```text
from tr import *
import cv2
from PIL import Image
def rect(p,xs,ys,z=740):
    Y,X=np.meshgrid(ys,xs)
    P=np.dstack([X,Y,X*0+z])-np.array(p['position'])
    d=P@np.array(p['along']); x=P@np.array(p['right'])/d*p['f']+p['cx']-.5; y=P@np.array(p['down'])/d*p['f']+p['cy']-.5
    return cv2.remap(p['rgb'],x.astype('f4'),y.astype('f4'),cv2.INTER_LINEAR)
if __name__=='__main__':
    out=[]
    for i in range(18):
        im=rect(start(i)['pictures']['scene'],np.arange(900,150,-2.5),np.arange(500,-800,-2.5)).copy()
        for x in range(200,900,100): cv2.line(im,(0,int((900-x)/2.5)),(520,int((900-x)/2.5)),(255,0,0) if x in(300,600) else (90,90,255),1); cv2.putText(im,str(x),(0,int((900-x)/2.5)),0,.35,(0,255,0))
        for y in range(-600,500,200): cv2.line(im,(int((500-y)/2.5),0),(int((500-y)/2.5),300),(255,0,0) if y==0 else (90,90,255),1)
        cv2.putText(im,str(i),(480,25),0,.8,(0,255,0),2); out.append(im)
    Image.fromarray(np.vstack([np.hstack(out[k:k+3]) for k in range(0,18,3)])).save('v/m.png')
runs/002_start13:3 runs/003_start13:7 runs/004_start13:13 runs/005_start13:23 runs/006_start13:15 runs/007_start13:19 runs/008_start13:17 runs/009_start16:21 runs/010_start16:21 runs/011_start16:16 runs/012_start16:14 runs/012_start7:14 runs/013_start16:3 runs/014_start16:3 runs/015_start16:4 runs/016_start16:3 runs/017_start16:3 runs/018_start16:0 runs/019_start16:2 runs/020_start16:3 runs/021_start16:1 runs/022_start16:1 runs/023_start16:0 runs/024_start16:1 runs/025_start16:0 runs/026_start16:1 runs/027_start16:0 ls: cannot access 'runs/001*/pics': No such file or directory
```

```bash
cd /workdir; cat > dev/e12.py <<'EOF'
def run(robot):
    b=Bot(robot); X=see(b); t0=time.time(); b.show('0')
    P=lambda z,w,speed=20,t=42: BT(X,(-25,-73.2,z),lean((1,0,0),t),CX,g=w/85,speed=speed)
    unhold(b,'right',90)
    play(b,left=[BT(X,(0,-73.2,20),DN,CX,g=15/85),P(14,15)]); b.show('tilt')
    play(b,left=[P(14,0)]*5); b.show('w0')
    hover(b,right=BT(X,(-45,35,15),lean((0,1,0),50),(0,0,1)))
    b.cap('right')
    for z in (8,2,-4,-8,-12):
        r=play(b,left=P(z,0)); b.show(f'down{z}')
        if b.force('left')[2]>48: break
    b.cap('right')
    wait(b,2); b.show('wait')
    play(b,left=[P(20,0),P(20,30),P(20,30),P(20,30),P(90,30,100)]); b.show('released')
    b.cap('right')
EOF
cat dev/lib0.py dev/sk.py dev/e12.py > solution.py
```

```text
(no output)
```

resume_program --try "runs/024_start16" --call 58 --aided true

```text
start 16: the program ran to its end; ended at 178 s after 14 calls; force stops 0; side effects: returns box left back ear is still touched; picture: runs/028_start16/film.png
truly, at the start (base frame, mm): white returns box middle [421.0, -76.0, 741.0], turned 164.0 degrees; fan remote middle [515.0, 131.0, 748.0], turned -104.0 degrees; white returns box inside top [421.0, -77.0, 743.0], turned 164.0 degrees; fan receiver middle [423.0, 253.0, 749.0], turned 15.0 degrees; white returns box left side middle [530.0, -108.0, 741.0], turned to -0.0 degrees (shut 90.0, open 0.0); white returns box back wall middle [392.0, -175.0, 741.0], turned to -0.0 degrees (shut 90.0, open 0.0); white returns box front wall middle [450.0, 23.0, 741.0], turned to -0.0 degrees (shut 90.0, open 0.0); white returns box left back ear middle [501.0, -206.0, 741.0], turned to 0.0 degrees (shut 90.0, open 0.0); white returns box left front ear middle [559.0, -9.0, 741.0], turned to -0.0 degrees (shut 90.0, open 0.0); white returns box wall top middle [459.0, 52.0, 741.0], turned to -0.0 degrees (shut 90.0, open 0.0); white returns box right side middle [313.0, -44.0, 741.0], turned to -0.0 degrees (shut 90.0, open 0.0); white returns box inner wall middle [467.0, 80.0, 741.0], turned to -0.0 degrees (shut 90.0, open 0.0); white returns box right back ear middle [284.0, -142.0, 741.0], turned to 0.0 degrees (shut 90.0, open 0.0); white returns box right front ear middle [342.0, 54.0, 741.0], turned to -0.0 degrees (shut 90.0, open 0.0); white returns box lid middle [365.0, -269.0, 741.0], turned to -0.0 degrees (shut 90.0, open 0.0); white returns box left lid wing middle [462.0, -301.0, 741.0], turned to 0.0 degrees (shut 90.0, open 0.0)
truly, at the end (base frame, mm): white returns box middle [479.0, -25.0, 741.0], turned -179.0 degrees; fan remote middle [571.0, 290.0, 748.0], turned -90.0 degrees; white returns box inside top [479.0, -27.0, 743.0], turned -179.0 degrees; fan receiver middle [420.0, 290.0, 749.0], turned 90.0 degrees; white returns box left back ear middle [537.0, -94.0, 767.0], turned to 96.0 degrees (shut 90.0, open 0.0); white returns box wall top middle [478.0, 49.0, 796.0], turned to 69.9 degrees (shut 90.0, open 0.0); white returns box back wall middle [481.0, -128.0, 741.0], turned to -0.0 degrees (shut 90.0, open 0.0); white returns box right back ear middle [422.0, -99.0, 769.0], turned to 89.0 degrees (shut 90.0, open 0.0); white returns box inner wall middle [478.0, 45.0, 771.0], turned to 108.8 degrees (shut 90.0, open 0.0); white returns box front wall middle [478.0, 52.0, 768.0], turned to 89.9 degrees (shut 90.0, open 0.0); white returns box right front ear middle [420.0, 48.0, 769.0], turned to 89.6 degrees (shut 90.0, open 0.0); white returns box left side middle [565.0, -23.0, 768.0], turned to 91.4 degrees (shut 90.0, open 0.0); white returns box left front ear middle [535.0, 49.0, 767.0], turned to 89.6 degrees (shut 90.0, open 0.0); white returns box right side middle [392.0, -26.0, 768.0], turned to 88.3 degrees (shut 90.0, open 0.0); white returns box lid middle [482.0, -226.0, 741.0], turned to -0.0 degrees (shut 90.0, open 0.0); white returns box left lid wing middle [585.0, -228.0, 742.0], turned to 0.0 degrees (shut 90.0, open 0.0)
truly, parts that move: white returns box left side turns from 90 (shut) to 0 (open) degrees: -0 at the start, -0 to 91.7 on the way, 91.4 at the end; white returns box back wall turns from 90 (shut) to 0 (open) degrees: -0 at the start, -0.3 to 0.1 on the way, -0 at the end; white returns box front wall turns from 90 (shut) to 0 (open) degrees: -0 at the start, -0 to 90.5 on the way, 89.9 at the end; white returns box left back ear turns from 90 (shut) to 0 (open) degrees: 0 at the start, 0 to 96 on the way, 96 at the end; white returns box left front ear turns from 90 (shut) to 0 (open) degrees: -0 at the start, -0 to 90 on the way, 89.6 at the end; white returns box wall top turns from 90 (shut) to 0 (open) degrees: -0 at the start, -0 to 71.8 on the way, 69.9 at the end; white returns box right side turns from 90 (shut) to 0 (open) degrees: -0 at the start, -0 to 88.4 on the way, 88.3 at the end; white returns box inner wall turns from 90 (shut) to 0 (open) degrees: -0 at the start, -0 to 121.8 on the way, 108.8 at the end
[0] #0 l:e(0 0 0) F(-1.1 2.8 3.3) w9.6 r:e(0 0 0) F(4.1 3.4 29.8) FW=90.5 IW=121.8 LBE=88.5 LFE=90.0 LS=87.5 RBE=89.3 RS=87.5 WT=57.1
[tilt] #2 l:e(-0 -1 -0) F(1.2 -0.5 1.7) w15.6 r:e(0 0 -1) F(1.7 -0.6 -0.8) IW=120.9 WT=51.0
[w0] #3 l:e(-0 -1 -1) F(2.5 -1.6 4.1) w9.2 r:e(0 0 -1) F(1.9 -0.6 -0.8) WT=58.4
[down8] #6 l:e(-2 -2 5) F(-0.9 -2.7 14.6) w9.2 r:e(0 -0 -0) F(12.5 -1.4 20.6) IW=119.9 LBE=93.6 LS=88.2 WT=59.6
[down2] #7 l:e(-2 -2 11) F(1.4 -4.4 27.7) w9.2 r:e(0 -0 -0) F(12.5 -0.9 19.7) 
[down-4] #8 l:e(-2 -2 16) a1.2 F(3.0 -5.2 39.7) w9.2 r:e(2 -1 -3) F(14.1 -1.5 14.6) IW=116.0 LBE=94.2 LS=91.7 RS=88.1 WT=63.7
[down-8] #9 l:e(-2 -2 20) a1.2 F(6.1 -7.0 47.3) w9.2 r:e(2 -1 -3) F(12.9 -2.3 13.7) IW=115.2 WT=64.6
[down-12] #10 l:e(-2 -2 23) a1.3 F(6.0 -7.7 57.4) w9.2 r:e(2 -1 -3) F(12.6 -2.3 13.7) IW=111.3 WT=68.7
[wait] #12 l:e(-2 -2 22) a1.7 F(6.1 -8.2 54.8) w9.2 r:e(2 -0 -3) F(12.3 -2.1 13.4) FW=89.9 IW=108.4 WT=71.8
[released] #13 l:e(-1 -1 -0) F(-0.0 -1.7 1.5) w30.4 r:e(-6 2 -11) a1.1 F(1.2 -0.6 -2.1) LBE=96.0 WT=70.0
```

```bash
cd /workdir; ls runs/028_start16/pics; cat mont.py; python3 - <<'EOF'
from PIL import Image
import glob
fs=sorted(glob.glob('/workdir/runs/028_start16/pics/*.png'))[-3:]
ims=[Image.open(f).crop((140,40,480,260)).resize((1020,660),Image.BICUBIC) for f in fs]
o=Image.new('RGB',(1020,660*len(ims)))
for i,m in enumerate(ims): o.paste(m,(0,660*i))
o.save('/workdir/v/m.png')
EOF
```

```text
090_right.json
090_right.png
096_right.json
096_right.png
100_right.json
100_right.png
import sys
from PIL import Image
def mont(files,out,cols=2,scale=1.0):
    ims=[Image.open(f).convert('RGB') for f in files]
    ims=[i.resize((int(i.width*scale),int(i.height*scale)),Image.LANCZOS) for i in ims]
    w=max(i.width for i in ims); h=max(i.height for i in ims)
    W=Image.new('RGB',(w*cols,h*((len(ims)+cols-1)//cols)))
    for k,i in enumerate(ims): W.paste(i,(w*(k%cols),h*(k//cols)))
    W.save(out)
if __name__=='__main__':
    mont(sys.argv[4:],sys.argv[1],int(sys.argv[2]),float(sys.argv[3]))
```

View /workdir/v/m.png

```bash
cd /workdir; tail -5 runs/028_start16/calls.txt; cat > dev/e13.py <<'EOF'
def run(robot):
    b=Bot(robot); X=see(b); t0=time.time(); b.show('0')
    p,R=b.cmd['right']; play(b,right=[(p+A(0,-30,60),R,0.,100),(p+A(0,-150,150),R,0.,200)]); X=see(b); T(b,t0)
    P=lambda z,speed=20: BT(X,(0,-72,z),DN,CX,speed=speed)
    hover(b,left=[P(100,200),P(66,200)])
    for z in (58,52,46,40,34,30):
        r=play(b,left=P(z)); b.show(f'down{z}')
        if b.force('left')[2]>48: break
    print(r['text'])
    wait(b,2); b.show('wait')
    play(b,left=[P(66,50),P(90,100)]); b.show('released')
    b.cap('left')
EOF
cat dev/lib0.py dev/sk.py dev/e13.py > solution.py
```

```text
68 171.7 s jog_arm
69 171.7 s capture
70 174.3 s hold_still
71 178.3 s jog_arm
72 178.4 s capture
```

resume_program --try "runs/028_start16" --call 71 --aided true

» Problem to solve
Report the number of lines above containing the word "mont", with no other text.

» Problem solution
3